YOU GO TO YOUR ROOM!

among all of the forms of punishment my mother had for me and there were a lot very creative devil she was this had to be one of the most confusing to me forced to just sit by myself for hours upon hours or across days not just locked behind the normal doors but made to be by myself entirely and all because i....

got into an argument with Erika about who gets the last bowl of frosted flakes

OH

so my issue is that the punishment doesnt reflect the crime and their should be a real problem something that was done wrong that needs correction what does it teach your kid to lock them in a room because they got into a fight about cereal with their sister? what does that teach them other then "if i do something wrong period i get punished so dont do it" it doesnt explain what the problem is it doesnt correct behavior in a productive manner or a way where a lesson directly related to the bad behaviour can be established for the kid.

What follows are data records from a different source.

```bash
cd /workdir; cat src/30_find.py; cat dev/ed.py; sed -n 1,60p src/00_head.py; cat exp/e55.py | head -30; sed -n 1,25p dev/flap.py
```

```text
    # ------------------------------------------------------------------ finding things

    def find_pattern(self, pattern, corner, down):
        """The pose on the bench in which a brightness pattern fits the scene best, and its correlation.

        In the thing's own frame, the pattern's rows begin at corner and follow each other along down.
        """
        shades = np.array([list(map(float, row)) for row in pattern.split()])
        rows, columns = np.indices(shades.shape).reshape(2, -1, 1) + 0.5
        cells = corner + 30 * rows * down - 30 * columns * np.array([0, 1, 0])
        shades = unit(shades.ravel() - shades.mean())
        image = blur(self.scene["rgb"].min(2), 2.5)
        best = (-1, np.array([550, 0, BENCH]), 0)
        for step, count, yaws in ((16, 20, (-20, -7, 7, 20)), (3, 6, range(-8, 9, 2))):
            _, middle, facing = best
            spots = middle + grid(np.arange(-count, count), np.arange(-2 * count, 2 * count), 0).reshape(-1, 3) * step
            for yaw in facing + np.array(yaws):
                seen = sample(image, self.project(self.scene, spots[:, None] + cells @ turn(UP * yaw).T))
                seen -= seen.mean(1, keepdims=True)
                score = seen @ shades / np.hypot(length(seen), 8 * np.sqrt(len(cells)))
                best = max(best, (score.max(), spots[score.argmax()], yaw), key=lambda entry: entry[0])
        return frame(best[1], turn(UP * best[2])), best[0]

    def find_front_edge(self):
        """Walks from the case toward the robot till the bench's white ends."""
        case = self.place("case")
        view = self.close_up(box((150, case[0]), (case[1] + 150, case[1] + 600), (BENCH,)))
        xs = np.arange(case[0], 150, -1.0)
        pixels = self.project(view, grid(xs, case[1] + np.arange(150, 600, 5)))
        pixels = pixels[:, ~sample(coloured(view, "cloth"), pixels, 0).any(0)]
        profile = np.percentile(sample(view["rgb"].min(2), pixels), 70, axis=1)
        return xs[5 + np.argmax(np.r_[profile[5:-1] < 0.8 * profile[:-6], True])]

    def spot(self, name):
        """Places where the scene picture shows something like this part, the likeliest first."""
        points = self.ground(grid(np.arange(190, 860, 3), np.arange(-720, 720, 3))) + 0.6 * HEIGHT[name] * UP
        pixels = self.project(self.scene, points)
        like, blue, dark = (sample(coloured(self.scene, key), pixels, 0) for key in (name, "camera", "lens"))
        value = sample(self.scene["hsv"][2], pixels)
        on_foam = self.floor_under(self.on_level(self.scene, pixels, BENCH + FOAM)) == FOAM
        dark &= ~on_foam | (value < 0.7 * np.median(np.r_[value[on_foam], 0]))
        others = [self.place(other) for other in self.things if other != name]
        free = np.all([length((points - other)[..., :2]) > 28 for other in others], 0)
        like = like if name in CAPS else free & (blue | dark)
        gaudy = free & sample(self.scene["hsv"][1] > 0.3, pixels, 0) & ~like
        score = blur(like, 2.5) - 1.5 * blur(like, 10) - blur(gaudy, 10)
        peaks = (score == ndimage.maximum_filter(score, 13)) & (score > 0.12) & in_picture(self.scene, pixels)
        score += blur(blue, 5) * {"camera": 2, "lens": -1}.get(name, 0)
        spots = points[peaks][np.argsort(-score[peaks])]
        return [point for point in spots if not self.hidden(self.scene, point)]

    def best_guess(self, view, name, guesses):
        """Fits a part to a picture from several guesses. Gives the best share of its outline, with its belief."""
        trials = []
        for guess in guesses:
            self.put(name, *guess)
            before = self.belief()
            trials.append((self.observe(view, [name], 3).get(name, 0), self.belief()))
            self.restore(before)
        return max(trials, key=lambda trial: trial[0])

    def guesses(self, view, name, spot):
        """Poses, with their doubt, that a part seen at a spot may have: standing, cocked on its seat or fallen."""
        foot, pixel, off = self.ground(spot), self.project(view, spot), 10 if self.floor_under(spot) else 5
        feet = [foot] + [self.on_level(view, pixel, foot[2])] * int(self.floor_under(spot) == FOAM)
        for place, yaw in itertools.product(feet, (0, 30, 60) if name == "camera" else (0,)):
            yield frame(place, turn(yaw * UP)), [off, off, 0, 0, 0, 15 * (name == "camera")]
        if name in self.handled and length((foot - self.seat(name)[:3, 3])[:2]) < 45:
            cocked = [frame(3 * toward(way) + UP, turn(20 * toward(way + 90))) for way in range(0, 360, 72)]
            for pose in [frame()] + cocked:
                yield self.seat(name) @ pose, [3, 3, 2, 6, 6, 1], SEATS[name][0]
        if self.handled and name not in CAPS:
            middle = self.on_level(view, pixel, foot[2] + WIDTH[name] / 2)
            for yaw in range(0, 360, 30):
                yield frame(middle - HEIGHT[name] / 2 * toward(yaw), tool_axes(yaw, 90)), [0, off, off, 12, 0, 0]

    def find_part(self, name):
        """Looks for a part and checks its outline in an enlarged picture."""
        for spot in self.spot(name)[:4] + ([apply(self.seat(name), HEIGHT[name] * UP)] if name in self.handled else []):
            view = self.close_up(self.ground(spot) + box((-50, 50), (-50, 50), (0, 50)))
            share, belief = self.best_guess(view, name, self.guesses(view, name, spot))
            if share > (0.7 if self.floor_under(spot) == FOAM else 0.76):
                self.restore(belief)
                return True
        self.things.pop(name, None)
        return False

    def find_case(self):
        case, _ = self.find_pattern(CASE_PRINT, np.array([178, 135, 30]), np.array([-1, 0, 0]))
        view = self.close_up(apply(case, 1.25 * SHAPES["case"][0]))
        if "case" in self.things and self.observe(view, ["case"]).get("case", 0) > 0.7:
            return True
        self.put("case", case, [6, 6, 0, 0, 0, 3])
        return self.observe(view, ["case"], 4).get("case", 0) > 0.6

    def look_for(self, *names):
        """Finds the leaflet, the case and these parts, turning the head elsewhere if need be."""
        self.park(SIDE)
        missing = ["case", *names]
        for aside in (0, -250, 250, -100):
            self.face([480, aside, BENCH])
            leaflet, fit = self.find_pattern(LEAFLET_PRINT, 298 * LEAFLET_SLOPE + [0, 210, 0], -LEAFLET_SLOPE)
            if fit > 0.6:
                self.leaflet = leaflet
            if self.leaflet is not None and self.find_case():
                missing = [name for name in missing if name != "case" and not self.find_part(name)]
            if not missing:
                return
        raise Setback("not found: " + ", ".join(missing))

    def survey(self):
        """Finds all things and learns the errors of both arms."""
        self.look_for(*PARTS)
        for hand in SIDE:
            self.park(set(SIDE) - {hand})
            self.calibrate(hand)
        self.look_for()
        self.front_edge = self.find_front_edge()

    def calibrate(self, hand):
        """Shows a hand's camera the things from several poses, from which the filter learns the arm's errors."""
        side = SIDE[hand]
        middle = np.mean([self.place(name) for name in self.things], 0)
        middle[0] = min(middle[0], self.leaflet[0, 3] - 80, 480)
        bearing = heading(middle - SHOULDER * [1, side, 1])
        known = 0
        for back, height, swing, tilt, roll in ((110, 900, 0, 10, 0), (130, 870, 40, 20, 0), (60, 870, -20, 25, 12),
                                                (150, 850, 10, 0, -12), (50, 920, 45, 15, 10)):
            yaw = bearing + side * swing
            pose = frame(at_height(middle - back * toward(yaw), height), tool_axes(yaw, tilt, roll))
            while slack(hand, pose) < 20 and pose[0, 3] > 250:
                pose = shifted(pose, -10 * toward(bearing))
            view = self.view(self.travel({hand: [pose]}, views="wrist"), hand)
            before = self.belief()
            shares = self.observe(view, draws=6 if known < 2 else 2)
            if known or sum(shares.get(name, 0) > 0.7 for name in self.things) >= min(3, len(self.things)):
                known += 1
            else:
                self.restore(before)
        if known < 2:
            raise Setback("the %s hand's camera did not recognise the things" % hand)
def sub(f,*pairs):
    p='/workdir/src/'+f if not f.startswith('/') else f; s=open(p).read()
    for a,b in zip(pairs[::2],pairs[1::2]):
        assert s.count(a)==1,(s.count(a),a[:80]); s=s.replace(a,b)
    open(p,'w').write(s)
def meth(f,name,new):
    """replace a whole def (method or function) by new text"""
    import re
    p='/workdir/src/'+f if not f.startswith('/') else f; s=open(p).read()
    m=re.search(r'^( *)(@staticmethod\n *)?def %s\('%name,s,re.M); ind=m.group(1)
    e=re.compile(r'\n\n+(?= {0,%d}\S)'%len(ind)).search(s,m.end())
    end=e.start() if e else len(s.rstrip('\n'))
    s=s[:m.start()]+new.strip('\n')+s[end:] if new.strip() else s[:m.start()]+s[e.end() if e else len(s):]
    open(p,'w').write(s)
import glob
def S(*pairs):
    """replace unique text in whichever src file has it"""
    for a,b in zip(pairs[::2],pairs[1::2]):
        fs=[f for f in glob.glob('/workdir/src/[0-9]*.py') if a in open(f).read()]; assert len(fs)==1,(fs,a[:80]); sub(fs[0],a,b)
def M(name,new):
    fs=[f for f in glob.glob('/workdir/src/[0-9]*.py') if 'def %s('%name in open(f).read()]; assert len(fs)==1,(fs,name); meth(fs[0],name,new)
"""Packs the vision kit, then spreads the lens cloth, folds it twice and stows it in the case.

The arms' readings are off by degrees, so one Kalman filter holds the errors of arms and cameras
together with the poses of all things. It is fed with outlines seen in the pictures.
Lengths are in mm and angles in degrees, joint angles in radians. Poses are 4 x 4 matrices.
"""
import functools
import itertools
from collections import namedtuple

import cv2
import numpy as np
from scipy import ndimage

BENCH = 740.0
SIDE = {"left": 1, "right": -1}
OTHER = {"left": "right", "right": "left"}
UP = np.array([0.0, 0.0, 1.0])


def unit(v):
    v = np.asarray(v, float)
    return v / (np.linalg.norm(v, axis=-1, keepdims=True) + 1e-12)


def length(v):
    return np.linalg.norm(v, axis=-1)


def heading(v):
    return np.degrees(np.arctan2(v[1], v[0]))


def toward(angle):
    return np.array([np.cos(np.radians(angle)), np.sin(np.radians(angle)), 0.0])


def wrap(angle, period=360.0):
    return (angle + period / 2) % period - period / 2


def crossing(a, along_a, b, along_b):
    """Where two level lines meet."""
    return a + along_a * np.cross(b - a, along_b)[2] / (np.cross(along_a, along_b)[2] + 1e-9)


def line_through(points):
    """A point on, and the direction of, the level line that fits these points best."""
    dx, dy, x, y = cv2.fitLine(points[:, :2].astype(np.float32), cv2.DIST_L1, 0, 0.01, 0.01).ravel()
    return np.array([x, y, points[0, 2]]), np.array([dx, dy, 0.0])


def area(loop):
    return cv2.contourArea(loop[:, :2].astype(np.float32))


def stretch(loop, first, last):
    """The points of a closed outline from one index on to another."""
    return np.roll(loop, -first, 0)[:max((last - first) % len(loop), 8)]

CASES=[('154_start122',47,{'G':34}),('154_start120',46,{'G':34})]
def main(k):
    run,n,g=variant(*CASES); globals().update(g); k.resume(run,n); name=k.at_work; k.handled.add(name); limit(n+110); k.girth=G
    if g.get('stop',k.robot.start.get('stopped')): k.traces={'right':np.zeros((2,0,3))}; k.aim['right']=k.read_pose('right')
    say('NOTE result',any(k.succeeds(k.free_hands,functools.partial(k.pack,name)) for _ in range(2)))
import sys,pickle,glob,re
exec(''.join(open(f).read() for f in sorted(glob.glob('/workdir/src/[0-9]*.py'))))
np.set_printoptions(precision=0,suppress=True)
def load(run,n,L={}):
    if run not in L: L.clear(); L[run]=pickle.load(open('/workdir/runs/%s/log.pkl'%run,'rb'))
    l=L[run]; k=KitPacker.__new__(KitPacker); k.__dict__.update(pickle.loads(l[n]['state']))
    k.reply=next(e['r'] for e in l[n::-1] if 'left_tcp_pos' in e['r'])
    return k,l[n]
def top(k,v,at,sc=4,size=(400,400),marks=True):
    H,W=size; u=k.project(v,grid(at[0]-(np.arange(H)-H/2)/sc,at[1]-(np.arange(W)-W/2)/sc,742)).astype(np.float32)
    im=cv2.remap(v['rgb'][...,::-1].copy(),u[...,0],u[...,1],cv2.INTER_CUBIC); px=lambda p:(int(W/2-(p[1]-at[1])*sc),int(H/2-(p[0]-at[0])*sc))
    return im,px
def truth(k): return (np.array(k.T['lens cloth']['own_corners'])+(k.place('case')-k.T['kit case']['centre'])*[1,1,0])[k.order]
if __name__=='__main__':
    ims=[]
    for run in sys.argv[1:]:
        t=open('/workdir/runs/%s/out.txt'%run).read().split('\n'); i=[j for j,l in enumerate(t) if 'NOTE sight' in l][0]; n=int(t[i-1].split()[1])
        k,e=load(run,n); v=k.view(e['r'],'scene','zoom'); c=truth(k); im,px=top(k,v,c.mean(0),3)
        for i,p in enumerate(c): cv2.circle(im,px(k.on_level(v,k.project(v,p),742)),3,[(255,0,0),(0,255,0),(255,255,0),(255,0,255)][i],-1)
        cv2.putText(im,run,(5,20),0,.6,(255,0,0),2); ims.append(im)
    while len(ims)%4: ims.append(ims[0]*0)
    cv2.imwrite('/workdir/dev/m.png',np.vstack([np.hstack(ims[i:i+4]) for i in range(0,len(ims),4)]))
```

using that example i would learn nothing from that other then to just resent my mother even more.

like hitting your kid what does that do? DONT DO IT OR YOULL GET BEAT! did nothing for me it didnt show me that my action was bad just that there was a consequence if i didnt do what was expected of me no moral behind the story nothing to grow from or learn from

which will take me into the next part you asked

take something away

another punishment of mine most often unrelated to the bad behavior that resulted in the punishment

i get into it with Erika

lindsey "NO ERIKA I DONT WANT TO PLAY THAT GAME WITH YOU!"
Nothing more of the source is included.